Singles Help Center – Deep Conversations
You are on a first or second date. You are sitting across from a fabulous someone, or an ok someone who could become your fabulous someone. You are trying to get to know this person, to see if you want to keep dating him or her.
If you have been around the dating block more than once, you don’t just want heat and attraction: you want compatibility. You want to build a relationship that will work well, and that won’t take a lot of effort and drama to maintain.
But how do you, right now, sitting there on a second date with the person you found on adultfrinendfinder, find out if this person across from you is compatible with and right for you? There is no way to completely shortcut spending time with this person-and time will surely tell. But you may be able to reduce the time it takes to get to know someone by about 50%. And you may be able to reduce the heartaches and headaches of finding out too late that you are with the wrong person by about 80%.
How? It’s all in the art of conversation. I am currently writing a new eClass for singles on using specific conversations and conversational techniques to shortcut the “getting to know you” process. That way you can determine more quickly if you are with the right person or not. If you want more information on this eClass or want to pre-enroll at a discount, see the note at the end of this article. Meanwhile, here is one tip out of the eClass for getting to know a person more quickly:
When having a conversation with a person, especially if you are trying to get to know someone, always dig deeper. A person’s initial comment or answer to a question is just the information on the surface. You want to go beneath the surface, to the heart of the person’s thoughts, attitudes and beliefs. It almost does not matter what the topic is; what is important is how deeply the two of you can delve into the conversation.
A surface conversation may sound something like this: Dater 1: Do you want to get married someday? Dater 2: I don’t know, I guess it would depend on the situation.
Typically after Dater 2’s comment both people would feel uncomfortable and one of them would introduce a new topic to avoid falling into silence. Meanwhile Dater 1, who likely needs to know whether Dater 2 wants marriage in the future or not, did not get any useful information. Dater 2 may also make some assumptions about Dater 1 that may keep the relationship from developing.

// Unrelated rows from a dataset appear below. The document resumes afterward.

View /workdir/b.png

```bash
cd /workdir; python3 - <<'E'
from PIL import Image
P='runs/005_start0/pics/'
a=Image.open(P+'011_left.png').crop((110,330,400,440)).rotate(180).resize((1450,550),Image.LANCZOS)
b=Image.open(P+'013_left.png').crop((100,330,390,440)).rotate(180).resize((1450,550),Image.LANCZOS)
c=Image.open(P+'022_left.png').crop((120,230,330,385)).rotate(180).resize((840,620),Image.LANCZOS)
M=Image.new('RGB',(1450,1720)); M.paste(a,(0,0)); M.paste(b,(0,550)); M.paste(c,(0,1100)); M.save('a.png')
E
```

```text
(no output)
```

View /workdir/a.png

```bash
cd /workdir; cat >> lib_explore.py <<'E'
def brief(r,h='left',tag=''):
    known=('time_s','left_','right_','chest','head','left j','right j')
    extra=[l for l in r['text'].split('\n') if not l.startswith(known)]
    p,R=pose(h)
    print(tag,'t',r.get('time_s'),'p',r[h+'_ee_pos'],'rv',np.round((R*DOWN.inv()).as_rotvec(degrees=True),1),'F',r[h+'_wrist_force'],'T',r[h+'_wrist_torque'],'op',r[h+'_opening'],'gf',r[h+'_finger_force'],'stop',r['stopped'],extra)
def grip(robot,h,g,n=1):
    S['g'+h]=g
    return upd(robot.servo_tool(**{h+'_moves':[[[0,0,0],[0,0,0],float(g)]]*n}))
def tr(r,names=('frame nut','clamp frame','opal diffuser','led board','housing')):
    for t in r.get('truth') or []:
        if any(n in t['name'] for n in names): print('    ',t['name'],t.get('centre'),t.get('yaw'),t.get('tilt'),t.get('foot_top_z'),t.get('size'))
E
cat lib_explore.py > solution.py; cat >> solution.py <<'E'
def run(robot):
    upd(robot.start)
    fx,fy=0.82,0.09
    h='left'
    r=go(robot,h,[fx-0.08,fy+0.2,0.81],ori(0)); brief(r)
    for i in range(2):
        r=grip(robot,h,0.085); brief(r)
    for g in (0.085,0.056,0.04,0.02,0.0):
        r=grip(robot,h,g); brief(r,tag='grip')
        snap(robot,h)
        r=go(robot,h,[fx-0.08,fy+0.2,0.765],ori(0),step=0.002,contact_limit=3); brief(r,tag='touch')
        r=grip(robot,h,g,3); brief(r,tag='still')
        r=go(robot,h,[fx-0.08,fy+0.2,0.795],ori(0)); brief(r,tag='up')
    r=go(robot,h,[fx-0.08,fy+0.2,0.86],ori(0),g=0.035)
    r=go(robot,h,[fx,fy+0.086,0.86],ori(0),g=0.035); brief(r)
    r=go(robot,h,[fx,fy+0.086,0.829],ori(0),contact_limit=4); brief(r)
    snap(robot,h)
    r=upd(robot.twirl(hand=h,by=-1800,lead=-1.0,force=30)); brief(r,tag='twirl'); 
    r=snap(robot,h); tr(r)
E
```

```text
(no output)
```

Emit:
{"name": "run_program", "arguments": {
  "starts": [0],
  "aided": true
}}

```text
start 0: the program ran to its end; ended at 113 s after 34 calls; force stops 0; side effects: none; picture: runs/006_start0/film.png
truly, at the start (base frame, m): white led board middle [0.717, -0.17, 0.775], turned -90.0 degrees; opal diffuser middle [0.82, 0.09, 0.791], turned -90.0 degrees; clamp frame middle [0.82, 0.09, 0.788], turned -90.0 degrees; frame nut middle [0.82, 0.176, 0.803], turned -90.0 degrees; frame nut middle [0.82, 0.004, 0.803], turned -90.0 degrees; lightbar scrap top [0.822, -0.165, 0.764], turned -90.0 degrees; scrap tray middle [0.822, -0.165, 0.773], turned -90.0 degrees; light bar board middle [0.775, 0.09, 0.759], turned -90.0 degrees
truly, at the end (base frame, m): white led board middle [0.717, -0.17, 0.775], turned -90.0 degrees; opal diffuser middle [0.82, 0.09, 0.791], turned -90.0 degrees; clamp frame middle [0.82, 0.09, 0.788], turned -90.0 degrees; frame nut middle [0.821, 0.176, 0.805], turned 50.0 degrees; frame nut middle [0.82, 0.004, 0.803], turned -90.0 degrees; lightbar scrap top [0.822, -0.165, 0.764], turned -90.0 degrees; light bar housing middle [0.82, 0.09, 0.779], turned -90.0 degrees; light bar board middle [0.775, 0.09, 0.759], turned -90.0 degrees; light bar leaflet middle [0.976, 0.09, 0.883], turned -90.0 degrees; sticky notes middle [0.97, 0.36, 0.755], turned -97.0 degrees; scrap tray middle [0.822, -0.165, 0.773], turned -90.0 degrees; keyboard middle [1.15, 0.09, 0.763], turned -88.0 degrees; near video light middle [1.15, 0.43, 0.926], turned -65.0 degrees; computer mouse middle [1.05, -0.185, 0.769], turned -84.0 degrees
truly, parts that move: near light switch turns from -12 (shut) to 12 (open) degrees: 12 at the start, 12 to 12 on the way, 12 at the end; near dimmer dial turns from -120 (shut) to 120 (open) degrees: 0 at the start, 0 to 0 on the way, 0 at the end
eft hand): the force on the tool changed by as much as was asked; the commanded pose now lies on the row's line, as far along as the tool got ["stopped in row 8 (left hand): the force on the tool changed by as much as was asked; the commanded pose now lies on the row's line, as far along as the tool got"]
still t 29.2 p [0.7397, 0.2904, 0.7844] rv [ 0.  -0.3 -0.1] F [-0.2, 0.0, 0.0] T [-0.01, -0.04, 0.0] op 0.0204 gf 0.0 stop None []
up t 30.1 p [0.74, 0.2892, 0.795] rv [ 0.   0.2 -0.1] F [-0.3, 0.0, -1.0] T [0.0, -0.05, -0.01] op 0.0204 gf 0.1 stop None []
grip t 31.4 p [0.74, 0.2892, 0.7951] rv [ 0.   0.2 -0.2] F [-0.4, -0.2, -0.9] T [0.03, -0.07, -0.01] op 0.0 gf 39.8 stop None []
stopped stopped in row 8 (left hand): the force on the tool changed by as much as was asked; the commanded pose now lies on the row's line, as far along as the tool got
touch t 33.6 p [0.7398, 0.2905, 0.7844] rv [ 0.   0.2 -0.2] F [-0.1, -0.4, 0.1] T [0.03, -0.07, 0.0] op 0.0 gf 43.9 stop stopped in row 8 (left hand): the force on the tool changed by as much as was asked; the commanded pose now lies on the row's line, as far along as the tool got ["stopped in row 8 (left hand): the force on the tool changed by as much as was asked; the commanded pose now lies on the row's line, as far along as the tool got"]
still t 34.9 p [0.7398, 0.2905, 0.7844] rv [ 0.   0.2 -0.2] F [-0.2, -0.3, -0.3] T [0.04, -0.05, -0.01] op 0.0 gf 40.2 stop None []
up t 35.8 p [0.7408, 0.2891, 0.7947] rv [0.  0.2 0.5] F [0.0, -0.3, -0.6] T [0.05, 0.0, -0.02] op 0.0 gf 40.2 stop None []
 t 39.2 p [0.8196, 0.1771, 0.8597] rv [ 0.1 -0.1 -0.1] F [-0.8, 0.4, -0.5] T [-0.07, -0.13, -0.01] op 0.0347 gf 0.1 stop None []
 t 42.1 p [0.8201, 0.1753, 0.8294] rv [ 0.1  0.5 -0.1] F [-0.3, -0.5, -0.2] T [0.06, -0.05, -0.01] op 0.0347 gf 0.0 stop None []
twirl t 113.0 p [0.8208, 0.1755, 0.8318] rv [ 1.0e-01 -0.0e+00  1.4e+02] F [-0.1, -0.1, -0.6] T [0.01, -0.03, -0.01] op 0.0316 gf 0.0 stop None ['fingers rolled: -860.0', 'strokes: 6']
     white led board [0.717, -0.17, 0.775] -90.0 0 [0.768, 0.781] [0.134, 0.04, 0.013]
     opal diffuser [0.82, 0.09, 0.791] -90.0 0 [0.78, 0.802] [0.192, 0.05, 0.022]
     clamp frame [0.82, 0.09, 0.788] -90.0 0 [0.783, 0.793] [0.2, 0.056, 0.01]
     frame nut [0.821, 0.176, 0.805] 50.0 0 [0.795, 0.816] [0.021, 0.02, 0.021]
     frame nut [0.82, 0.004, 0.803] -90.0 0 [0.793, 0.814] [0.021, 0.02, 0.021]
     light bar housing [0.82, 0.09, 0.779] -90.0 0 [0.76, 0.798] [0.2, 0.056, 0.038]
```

This kind of surface conversation can happen around any topic, not just marriage. Perhaps in your situation marriage is not an issue, but you would like to know if the person you are dating knows how to communicate well. Or maybe you want to know if he or she has resolved problems that came up in or caused the end of the past relationship. Maybe you simply want to know if he or she knows how to clean up after him- or herself! A surface conversation may not give you any of this information. But a deep conversation will, and in the process will start to build a bond between the two of you in a way only an intimate conversation can.